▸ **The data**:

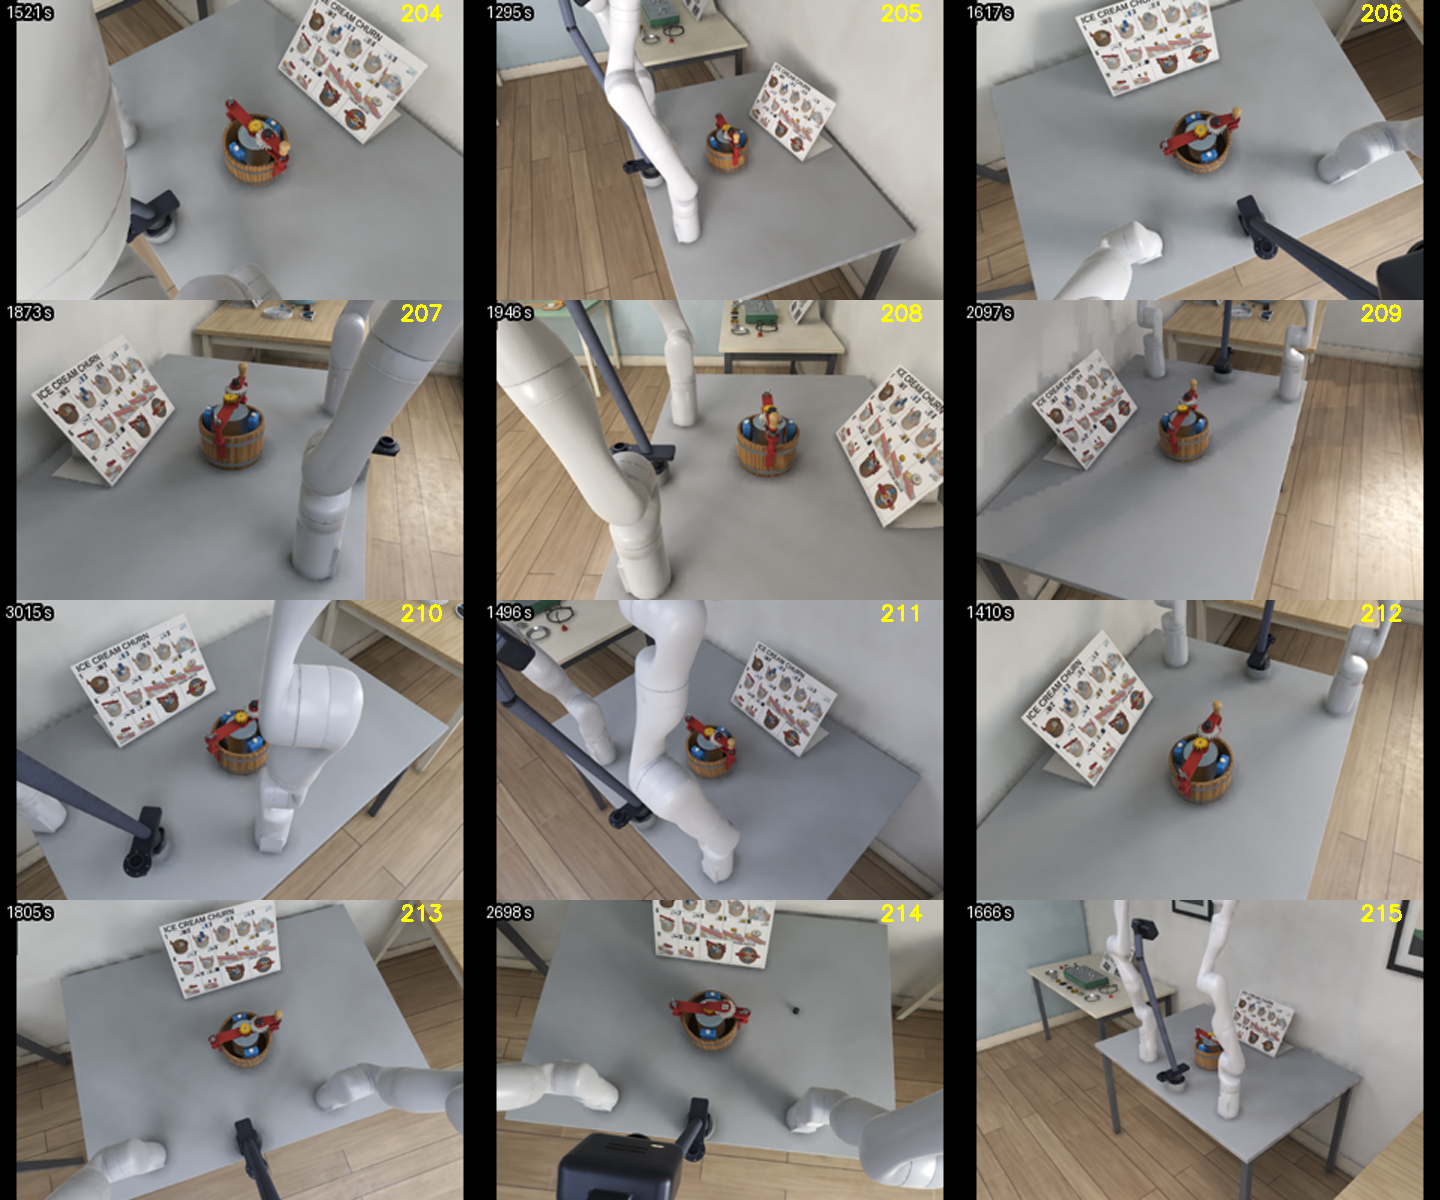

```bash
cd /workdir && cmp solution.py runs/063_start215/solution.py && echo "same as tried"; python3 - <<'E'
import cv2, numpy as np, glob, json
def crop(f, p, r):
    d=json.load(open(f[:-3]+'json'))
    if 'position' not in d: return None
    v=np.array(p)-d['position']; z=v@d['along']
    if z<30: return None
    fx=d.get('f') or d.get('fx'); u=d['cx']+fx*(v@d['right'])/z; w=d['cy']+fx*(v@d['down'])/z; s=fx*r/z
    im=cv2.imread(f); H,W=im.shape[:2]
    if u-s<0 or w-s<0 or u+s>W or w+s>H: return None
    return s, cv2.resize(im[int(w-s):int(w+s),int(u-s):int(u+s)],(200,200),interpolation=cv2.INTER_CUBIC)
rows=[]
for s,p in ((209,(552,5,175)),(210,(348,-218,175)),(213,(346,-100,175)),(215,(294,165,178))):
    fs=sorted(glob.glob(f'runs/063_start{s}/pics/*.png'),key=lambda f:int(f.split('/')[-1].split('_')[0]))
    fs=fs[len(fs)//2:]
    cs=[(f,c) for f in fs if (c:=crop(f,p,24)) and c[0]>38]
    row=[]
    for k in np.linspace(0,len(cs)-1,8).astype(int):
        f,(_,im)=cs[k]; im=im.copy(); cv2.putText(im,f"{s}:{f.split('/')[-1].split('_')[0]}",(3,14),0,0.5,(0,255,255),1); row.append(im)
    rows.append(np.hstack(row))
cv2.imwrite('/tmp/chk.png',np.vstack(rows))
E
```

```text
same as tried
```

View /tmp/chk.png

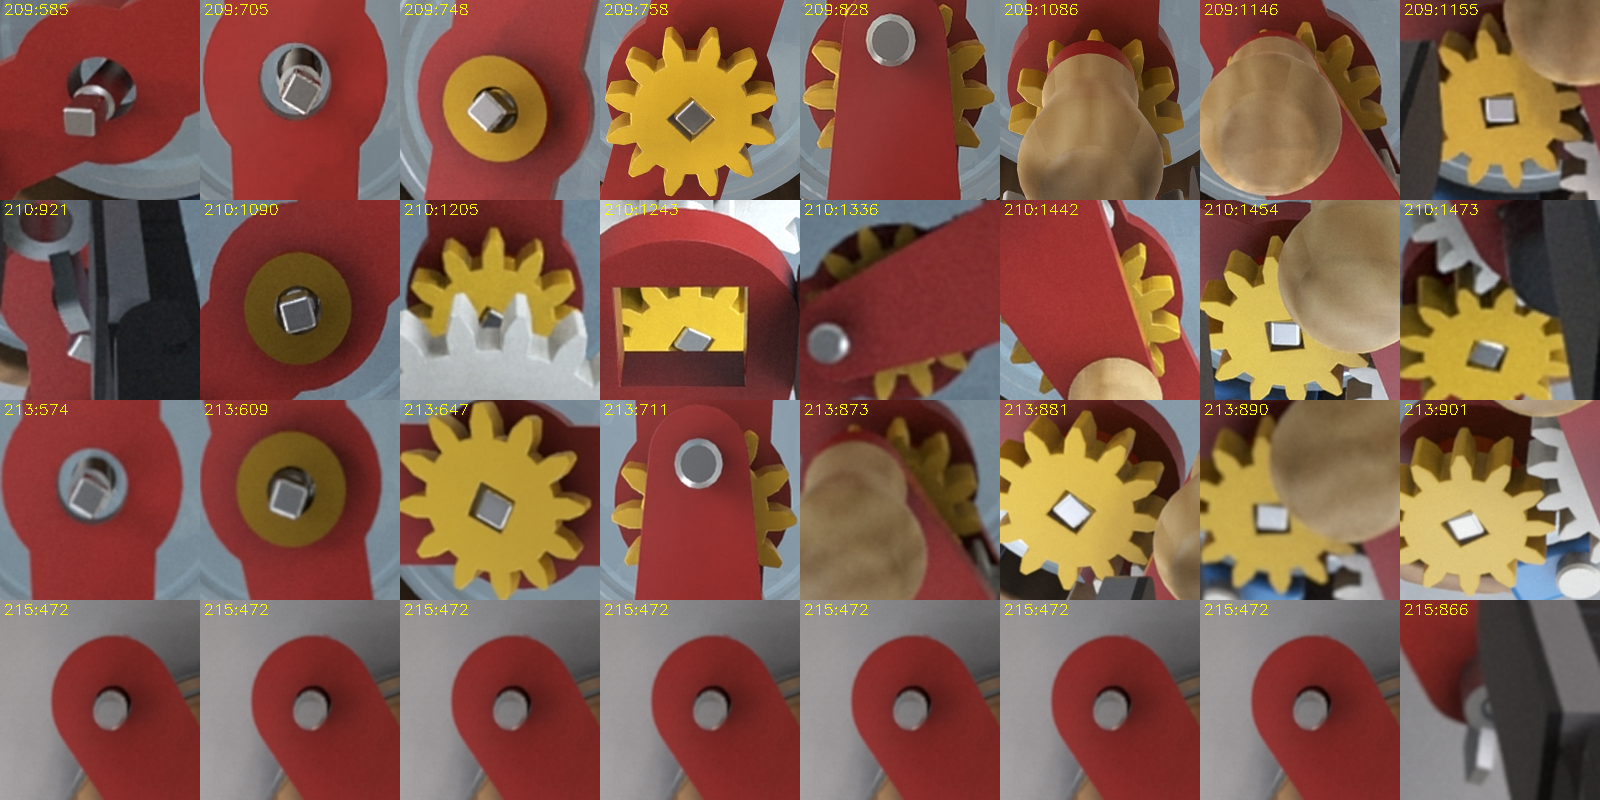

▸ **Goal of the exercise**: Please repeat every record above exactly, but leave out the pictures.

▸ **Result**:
```bash
cd /workdir && cmp solution.py runs/063_start215/solution.py && echo "same as tried"; python3 - <<'E'
import cv2, numpy as np, glob, json
def crop(f, p, r):
    d=json.load(open(f[:-3]+'json'))
    if 'position' not in d: return None
    v=np.array(p)-d['position']; z=v@d['along']
    if z<30: return None
    fx=d.get('f') or d.get('fx'); u=d['cx']+fx*(v@d['right'])/z; w=d['cy']+fx*(v@d['down'])/z; s=fx*r/z
    im=cv2.imread(f); H,W=im.shape[:2]
    if u-s<0 or w-s<0 or u+s>W or w+s>H: return None
    return s, cv2.resize(im[int(w-s):int(w+s),int(u-s):int(u+s)],(200,200),interpolation=cv2.INTER_CUBIC)
rows=[]
for s,p in ((209,(552,5,175)),(210,(348,-218,175)),(213,(346,-100,175)),(215,(294,165,178))):
    fs=sorted(glob.glob(f'runs/063_start{s}/pics/*.png'),key=lambda f:int(f.split('/')[-1].split('_')[0]))
    fs=fs[len(fs)//2:]
    cs=[(f,c) for f in fs if (c:=crop(f,p,24)) and c[0]>38]
    row=[]
    for k in np.linspace(0,len(cs)-1,8).astype(int):
        f,(_,im)=cs[k]; im=im.copy(); cv2.putText(im,f"{s}:{f.split('/')[-1].split('_')[0]}",(3,14),0,0.5,(0,255,255),1); row.append(im)
    rows.append(np.hstack(row))
cv2.imwrite('/tmp/chk.png',np.vstack(rows))
E
```

```text
same as tried
```

View /tmp/chk.png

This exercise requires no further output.